While most would argue that “snitching” on parents hanging out at playgrounds with their children, as an example, certainly isn’t praiseworthy behavior, the fact remains that even “snitches” deserve basic privacy. Yet under Inslee, they haven’t received it.

“But we also don’t know if the data will be abused,” Rantz’ op-ed continued. “They say it’ll be used for contact tracing. Great. But how far is Inslee willing to go to protect the lives of Washingtonians? Because he’s already abused his power in his coronavirus stay-at-home order.”

He’s “abused” it by shuttering gun shops and reportedly allowing a grandmother to be arrested for the “crime” of encouraging parents to bring their kids to a playground.

“For weeks, Kimberley Taxdahl says she’s watched as officials canceled long-standing summer traditions in Sedro-Woolley. Thursday, she says she didn’t want to standby watching any longer. … She came down to Riverfront Park and removed caution tape surrounding the playground equipment,” station KCPQ reported over the weekend.
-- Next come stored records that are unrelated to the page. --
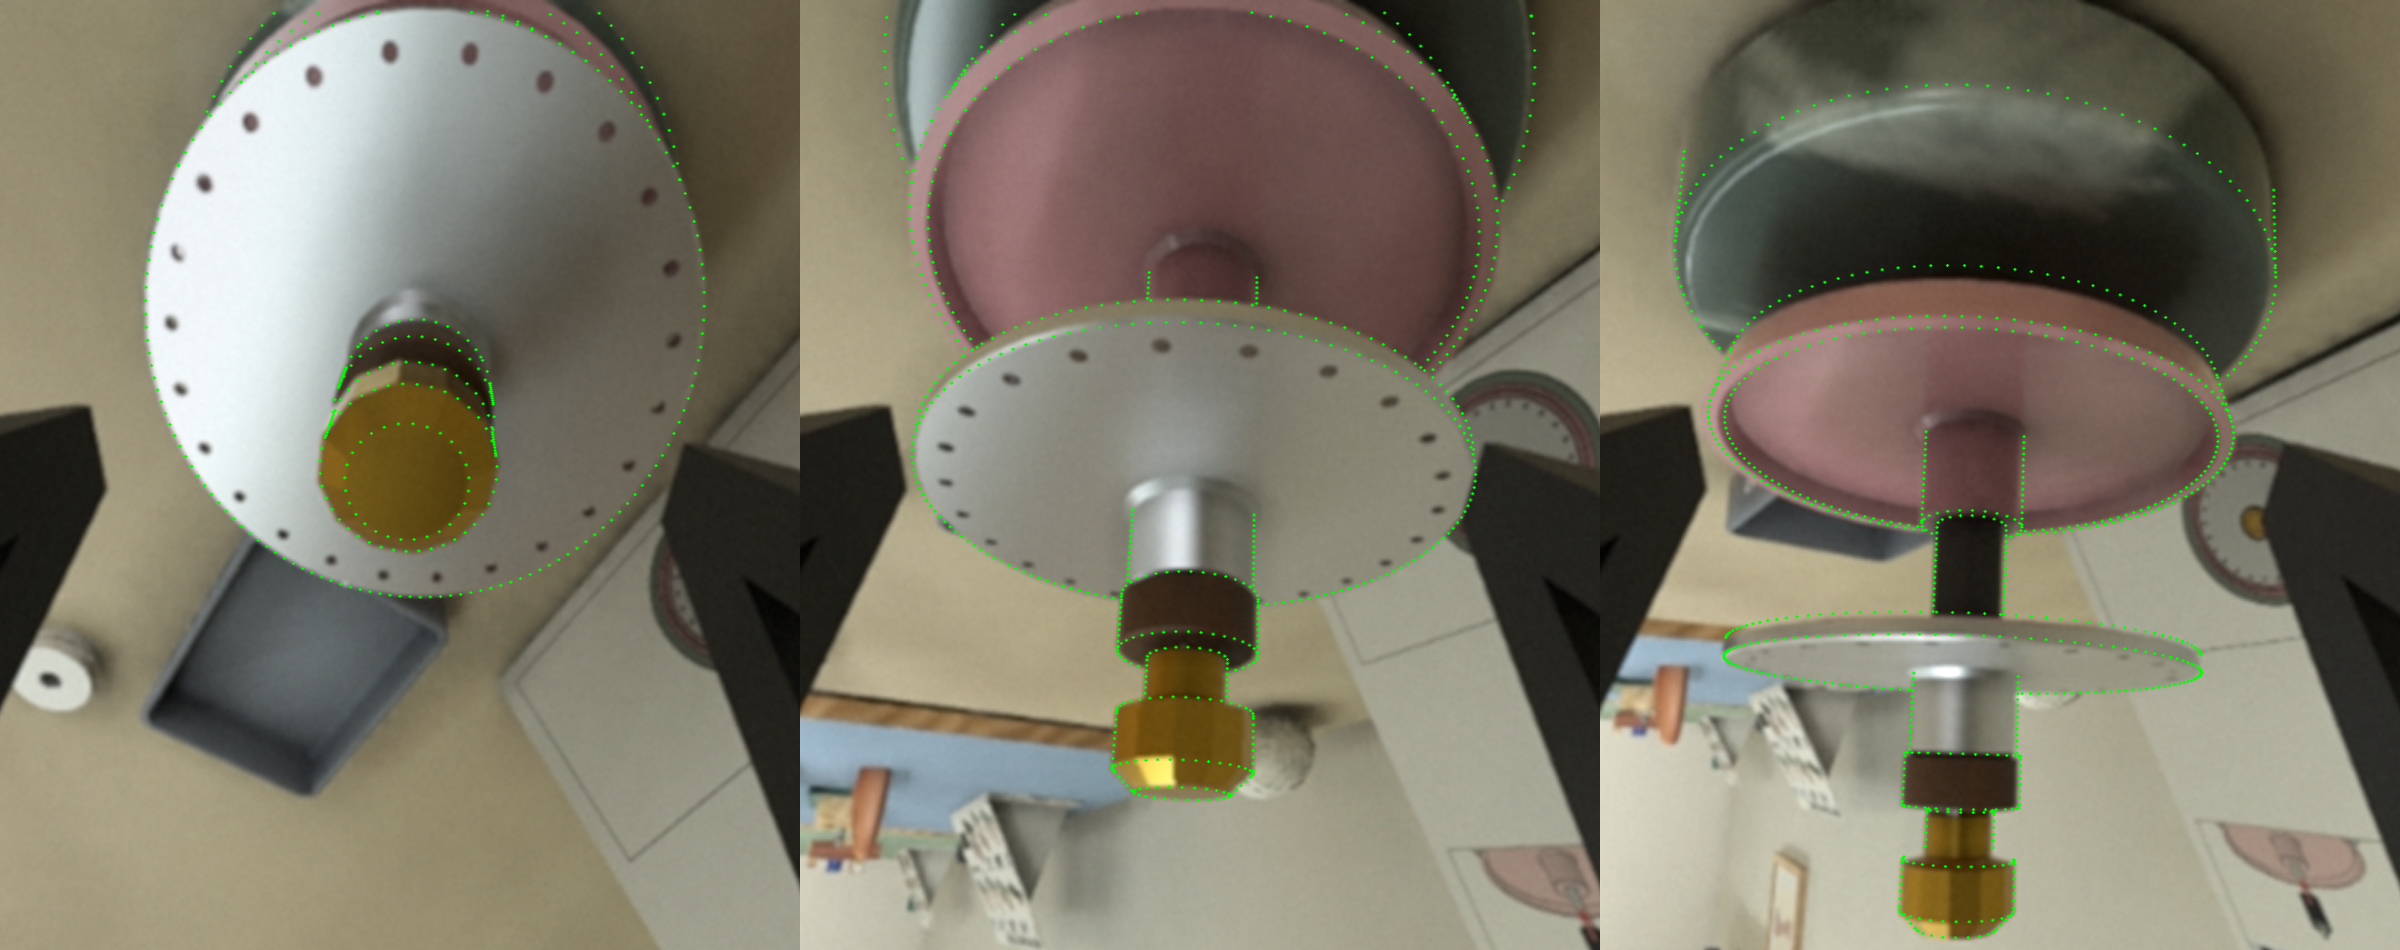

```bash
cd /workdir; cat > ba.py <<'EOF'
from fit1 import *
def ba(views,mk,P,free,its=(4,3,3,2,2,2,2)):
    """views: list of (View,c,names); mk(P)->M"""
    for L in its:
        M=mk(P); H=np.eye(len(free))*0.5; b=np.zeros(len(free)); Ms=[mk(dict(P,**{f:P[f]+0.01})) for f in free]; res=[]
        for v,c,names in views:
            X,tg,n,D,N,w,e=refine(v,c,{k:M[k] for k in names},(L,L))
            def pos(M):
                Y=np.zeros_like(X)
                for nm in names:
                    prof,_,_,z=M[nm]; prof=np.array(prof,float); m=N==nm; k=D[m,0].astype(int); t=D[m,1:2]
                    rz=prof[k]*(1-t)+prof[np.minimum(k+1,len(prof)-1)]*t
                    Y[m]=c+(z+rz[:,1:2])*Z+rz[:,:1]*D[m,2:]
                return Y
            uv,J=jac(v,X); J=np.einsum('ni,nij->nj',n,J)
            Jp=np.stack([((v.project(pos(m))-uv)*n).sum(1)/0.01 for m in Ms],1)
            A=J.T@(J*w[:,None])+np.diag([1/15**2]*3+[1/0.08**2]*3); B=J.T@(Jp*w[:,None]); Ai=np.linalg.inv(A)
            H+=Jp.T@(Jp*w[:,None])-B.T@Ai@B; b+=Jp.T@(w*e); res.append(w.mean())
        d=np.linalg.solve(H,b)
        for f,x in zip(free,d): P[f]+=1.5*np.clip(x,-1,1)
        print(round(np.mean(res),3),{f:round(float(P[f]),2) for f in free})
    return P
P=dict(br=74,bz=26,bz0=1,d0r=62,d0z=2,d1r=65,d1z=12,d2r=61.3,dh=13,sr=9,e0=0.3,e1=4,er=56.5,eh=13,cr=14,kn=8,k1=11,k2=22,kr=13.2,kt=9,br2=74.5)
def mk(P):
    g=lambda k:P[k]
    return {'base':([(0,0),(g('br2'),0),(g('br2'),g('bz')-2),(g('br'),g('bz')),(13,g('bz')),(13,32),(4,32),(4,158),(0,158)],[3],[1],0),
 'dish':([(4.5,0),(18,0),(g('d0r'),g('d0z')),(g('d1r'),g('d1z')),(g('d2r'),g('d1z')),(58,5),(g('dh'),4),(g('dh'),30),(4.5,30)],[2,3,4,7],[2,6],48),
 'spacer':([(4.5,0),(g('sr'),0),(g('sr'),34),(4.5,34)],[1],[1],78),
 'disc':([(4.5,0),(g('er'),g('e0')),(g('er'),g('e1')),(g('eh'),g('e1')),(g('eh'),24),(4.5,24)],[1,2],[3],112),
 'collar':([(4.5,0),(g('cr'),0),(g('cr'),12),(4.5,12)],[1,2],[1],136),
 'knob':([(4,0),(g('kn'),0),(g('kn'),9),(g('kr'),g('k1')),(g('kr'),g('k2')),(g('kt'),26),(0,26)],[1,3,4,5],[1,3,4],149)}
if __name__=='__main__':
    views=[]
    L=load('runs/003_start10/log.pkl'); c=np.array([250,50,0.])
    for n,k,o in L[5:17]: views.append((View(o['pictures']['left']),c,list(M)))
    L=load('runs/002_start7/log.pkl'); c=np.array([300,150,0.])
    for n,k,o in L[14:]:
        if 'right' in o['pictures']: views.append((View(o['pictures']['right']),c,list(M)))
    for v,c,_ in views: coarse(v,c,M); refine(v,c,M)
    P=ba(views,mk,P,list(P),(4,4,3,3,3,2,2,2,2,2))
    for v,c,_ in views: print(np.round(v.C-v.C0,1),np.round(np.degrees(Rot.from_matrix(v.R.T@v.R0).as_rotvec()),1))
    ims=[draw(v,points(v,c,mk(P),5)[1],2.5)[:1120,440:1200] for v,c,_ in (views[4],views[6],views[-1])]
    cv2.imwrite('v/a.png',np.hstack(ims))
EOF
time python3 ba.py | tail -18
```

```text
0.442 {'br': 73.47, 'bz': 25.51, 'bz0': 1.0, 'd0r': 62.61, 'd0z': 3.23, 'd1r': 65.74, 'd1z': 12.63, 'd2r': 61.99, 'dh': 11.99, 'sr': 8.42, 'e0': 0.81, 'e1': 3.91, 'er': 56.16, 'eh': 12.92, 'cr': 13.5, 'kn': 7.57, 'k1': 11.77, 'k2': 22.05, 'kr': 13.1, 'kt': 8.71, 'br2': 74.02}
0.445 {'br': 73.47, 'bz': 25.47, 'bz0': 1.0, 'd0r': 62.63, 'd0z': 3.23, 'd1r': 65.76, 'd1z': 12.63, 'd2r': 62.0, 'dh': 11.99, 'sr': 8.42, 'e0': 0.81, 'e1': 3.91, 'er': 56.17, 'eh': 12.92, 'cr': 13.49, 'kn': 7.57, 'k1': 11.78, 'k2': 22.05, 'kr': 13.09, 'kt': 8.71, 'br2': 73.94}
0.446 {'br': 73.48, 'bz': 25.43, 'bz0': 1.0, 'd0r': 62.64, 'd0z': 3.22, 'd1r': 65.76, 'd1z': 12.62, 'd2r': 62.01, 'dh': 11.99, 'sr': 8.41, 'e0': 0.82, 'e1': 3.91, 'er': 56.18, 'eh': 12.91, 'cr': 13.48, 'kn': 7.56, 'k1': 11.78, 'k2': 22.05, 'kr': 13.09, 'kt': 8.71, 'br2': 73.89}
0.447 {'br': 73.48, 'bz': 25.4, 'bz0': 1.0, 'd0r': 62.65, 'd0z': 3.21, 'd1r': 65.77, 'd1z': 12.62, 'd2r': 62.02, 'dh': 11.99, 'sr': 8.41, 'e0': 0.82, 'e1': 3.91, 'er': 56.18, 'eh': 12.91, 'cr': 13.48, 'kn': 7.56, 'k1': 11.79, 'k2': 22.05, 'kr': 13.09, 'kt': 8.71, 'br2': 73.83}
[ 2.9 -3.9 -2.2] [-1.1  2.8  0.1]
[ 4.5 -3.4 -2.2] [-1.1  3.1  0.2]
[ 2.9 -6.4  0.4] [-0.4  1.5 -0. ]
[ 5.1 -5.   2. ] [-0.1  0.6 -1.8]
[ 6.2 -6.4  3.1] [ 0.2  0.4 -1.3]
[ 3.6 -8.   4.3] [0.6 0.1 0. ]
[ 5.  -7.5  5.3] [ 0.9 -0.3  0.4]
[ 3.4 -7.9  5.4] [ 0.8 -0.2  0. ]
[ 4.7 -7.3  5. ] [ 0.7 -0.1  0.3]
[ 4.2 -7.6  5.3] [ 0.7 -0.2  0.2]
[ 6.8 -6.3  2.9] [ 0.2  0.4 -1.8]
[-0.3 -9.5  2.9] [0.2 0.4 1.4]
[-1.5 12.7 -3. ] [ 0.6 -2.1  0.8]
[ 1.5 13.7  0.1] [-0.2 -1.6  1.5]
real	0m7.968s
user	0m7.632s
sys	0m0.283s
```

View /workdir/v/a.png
She then posted a message to Facebook offering free cotton candy to the first 50 kids who showed up at the park. And for that, she was arrested.

Learn more below:

This sort of “abuse” is so common in Washington, Rantz continued, that trusting the governor with contact information simply isn’t feasible.

“What will Inslee do with this kind of contact information in an increasingly desperate-sounding effort to contain the virus?” he concluded. “Privacy activists sounded the alarms last month when it came to the related idea of cell phones being used for contact tracing.”

Rantz’ concerns have been echoed by others.

“The current guidelines requiring restaurants to maintain mandatory daily logs of customers is vague as currently written and creates risks to people’s fundamental rights to privacy and association,” the American Civil Liberties Union of Washington reportedly said in a statement Tuesday.

Nevertheless, some restaurant owners have vowed to uphold the mandate.

“Rich Fox, the CEO of Weimann-Maclise Restaurants, which owns 10 Seattle-area restaurants including Poquitos on Capitol Hill and Bastille Café & Bar in Ballard, plans to post the new guidelines at the front of all his restaurants and have someone at the door with a clipboard take down customers’ data,” The Seattle Times has confirmed. “If patrons opt not to disclose the info, they will be declined entry.”

“These are the regulations and rules, and we have to follow them,” Fox reportedly said. “This is what we have to do to protect the public and our staff. This is the reality that we have to deal with.”